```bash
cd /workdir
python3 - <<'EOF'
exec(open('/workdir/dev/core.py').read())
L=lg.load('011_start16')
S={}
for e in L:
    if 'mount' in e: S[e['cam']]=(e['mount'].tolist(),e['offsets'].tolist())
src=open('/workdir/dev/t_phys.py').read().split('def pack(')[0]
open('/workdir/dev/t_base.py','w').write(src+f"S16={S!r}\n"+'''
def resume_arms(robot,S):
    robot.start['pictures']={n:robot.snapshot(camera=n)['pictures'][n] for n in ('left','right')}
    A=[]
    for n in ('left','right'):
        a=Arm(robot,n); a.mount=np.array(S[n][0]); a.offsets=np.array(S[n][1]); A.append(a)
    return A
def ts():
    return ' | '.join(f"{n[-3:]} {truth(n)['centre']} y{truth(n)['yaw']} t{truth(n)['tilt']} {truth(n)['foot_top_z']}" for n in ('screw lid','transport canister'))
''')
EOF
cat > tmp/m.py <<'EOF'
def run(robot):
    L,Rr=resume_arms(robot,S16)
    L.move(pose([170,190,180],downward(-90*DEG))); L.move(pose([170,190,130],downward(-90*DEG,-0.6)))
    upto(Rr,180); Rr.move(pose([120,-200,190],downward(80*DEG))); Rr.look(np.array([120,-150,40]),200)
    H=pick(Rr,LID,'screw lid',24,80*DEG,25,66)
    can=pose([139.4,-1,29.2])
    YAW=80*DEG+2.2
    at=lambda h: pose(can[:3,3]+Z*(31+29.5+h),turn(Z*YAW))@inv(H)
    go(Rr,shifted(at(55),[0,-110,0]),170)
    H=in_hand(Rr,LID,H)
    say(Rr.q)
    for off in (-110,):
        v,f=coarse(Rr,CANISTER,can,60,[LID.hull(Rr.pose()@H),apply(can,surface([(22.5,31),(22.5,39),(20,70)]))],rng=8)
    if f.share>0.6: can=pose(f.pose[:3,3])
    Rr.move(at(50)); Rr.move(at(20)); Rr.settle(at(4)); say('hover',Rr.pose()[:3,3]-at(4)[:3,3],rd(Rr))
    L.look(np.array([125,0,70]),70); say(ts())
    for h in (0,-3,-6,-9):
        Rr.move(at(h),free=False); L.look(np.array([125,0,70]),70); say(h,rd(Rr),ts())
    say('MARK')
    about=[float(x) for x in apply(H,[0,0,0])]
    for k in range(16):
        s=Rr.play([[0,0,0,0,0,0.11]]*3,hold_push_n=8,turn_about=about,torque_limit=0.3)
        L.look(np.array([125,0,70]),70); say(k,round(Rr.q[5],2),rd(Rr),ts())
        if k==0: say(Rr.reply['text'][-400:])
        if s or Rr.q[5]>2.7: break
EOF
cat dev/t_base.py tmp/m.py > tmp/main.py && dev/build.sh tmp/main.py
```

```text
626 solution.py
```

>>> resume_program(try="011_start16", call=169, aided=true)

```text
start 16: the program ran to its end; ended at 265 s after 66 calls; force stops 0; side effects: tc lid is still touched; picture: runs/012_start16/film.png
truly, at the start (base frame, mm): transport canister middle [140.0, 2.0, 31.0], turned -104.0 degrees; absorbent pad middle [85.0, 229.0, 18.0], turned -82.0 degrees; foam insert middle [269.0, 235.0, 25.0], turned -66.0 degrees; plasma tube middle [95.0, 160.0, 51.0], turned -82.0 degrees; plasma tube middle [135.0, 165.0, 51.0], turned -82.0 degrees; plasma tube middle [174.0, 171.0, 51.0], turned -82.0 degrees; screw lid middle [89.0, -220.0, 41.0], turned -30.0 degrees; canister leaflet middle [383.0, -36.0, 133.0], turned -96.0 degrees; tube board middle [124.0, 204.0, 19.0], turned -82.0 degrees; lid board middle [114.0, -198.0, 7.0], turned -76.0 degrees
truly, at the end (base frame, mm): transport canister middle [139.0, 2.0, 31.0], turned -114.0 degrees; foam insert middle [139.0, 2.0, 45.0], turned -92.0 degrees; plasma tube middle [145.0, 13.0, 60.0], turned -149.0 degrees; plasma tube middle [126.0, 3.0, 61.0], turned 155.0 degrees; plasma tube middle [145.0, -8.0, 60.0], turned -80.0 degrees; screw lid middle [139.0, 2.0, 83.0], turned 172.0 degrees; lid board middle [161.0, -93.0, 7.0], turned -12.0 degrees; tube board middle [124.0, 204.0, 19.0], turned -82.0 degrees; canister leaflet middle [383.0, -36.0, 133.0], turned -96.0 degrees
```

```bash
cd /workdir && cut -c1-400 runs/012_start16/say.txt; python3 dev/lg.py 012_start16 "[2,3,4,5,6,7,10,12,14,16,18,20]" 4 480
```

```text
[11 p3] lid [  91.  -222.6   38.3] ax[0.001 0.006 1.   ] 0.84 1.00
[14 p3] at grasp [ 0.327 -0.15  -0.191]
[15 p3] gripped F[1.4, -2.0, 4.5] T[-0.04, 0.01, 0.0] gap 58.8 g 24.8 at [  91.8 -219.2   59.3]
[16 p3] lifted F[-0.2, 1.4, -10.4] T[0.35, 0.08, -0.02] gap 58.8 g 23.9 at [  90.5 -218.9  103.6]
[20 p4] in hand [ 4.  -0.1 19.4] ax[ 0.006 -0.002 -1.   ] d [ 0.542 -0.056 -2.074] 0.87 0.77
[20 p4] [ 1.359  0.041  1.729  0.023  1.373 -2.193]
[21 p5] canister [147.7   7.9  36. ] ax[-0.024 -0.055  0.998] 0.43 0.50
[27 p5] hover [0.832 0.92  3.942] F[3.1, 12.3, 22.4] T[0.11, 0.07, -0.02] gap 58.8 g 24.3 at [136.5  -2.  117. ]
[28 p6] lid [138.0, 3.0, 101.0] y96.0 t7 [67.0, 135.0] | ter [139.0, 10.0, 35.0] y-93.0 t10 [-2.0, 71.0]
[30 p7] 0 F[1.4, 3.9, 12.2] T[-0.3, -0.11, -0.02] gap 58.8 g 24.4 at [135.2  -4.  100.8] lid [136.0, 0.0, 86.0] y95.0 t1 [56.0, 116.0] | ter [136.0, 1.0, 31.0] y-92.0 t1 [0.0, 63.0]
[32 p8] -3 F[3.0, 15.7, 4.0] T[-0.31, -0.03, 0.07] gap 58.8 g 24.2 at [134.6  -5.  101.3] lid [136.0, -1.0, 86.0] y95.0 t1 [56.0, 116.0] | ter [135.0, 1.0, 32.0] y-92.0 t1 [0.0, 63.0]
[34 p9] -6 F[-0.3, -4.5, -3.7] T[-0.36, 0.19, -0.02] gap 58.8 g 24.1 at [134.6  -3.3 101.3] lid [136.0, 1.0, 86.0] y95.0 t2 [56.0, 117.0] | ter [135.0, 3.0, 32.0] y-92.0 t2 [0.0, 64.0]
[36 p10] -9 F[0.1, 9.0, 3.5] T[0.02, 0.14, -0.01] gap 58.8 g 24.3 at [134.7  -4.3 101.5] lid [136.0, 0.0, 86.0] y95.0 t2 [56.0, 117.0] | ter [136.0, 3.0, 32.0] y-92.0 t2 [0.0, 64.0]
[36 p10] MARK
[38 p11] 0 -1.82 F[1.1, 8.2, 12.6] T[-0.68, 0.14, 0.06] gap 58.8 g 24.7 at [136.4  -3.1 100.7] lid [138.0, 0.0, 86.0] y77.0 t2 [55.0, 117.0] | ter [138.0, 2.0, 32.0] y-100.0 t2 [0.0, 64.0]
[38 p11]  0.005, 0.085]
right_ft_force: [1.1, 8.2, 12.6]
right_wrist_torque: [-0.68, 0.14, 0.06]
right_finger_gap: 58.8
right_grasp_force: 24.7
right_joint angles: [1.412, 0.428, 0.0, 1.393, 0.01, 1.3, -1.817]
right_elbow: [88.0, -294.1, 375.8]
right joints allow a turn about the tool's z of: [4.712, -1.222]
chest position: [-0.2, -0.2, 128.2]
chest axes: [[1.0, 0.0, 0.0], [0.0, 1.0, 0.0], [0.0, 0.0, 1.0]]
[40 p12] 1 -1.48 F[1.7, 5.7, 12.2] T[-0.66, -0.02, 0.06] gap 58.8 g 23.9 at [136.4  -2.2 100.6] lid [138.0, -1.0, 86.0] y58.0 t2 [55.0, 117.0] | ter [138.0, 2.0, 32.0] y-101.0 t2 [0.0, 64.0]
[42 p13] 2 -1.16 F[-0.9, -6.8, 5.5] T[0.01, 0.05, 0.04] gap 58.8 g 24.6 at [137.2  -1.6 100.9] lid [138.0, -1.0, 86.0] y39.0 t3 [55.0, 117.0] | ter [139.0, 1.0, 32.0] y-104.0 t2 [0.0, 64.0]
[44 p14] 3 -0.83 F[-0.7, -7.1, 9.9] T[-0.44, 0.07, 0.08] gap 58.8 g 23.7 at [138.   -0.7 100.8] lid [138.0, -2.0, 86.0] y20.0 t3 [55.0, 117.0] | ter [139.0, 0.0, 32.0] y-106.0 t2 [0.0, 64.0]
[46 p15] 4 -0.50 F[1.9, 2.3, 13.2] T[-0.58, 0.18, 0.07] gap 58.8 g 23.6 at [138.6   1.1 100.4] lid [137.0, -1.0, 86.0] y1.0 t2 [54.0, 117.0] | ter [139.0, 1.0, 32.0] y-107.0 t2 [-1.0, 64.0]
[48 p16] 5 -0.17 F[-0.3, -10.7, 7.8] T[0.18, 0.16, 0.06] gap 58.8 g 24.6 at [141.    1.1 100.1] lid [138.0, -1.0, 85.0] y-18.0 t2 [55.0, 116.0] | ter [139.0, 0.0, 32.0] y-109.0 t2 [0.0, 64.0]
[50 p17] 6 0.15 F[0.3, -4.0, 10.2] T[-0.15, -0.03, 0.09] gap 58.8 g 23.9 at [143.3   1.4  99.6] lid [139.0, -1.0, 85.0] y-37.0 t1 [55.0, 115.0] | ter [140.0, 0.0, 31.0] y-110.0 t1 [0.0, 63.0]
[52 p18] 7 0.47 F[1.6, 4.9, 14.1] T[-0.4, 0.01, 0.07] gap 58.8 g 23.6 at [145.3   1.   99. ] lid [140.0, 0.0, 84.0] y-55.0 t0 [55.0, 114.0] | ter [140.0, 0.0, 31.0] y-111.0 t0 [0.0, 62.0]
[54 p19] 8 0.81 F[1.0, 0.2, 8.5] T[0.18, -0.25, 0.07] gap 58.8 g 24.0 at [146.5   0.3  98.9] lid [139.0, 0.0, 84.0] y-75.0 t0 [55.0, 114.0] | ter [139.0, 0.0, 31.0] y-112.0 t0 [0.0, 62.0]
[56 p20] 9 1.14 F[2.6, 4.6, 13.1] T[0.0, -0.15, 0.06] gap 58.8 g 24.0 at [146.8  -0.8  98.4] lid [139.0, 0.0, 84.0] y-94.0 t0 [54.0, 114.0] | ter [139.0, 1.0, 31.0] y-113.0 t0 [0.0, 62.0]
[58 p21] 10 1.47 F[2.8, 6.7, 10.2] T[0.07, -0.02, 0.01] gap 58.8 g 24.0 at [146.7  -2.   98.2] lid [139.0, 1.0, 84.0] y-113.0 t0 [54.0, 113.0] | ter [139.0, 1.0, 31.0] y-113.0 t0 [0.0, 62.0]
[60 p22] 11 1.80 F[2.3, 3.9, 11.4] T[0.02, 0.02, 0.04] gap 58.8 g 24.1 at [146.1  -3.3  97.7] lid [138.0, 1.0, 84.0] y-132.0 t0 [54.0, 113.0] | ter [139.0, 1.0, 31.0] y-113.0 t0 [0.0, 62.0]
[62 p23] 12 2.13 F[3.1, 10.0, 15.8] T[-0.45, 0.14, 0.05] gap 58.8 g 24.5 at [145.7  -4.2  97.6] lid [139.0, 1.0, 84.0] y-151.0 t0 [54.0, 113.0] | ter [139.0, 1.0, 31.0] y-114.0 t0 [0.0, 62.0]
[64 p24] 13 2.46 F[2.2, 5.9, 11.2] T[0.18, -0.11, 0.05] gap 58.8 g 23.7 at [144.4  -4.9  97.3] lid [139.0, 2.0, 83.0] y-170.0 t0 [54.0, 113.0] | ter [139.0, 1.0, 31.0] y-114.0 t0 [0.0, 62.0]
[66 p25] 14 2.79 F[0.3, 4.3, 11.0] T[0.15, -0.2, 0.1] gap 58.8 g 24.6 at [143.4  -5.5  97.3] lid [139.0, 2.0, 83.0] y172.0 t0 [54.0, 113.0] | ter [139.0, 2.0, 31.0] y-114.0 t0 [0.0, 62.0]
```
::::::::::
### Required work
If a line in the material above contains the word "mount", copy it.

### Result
    if 'mount' in e: S[e['cam']]=(e['mount'].tolist(),e['offsets'].tolist())
        a=Arm(robot,n); a.mount=np.array(S[n][0]); a.offsets=np.array(S[n][1]); A.append(a)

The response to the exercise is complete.